As mis-copyings were made and propagated, the primeval soup became filled by a population not of identical replicas, but of several varieties of replicating molecules, all 'descended' from the same ancestor. Would some varieties have been more numerous than others? Almost certainly yes. Some varieties would have been inherently more stable than others. Certain molecules, once formed, would be less likely than others to break up again. These types would become relatively numerous in the soup, not only as a direct logical consequence of their 'longevity', but also because they would have a long time available for making copies of themselves. Replicators of high longevity would therefore tend to become more numerous and, other things being equal, there would have been an 'evolutionary trend' towards greater longevity in the population of molecules.

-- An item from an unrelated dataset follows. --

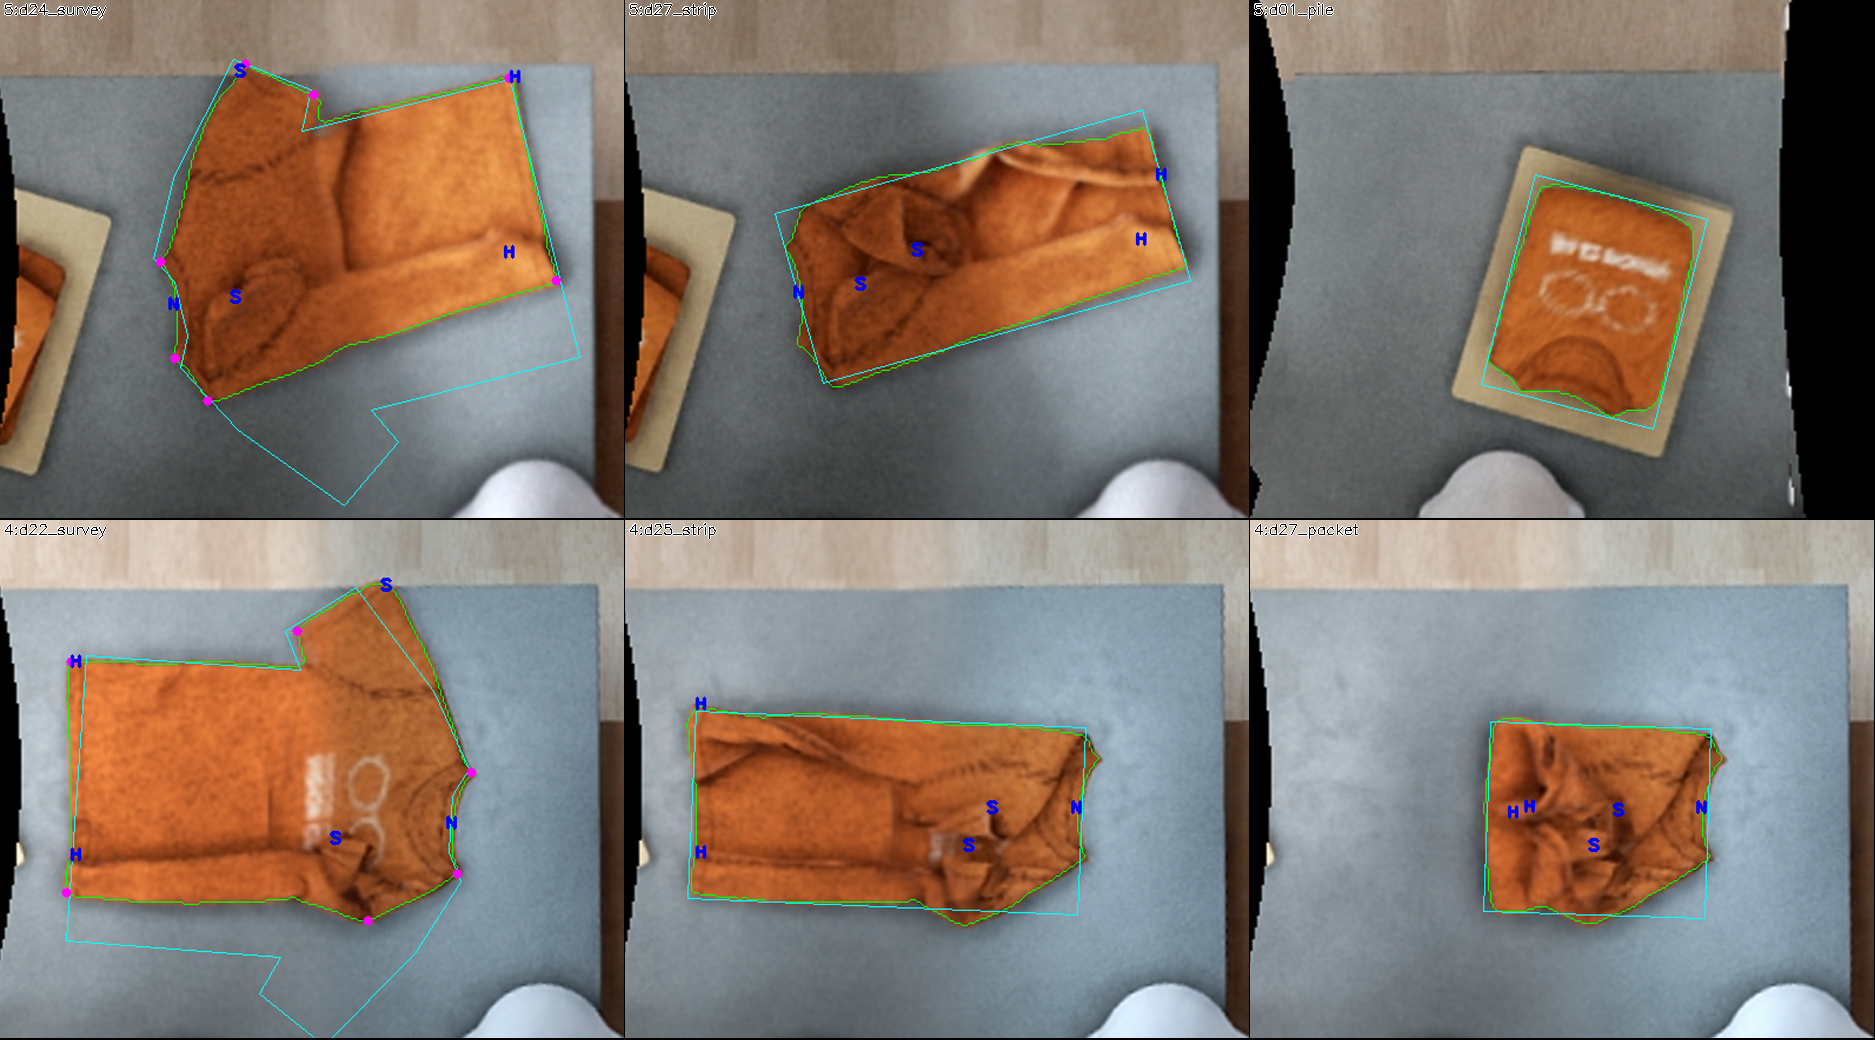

But other things were probably not equal, and another property of a replicator variety that must have had even more importance in spreading it through the population was speed of replication or 'fecundity'. If replicator molecules of type A make copies of themselves on average once a week while those of type B make copies of themselves once an hour, it is not difficult to see that pretty soon type A molecules are going to be far outnumbered, even if they 'live' much longer than B molecules. There would therefore probably have been an 'evolutionary trend' towards higher 'fecundity' of molecules in the soup. A third characteristic of replicator molecules which would have been positively selected is accuracy of replication. If molecules of type X and type Y last the same length of time and replicate at the same rate, but A makes a mistake on average every tenth replication while Y makes a mistake only every hundredth replication, Y will obviously become more numerous. The A contingent in the population loses not only the errant 'children' themselves, but also all their descendants, actual or potential.